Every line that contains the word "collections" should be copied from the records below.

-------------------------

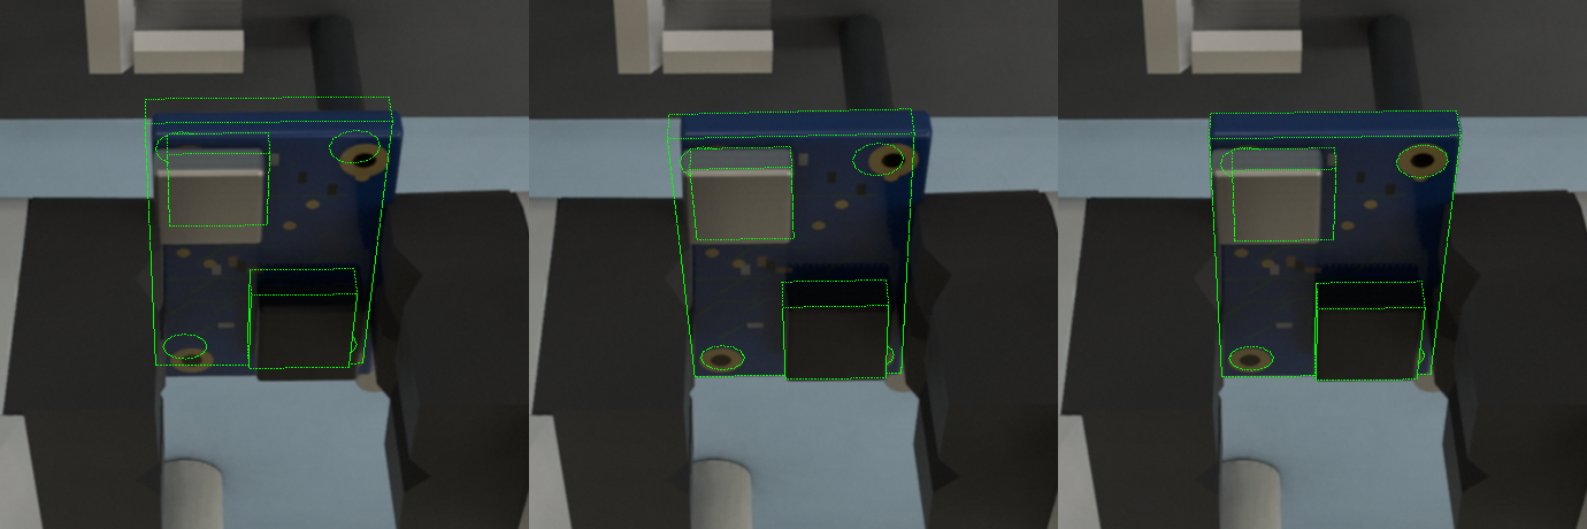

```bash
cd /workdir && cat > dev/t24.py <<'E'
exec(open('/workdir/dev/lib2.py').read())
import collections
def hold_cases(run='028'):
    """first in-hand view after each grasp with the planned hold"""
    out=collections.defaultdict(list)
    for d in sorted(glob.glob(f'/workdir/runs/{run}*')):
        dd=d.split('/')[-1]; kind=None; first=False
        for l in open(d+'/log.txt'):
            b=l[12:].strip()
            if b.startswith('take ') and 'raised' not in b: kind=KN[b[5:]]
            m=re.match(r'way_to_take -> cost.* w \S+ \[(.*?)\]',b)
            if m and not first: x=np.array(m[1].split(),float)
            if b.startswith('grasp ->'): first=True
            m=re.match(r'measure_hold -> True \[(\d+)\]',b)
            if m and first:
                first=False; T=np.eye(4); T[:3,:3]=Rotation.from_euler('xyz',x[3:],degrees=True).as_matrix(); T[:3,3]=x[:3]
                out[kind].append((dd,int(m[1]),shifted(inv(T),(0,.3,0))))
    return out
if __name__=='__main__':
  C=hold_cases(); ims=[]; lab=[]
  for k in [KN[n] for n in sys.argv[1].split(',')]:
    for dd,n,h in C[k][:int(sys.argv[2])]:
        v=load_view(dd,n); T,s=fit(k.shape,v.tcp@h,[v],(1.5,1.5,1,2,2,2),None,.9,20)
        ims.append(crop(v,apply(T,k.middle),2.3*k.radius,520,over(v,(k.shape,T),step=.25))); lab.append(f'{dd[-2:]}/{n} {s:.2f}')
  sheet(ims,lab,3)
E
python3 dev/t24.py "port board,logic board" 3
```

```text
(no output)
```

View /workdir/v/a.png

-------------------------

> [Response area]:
import collections
    out=collections.defaultdict(list)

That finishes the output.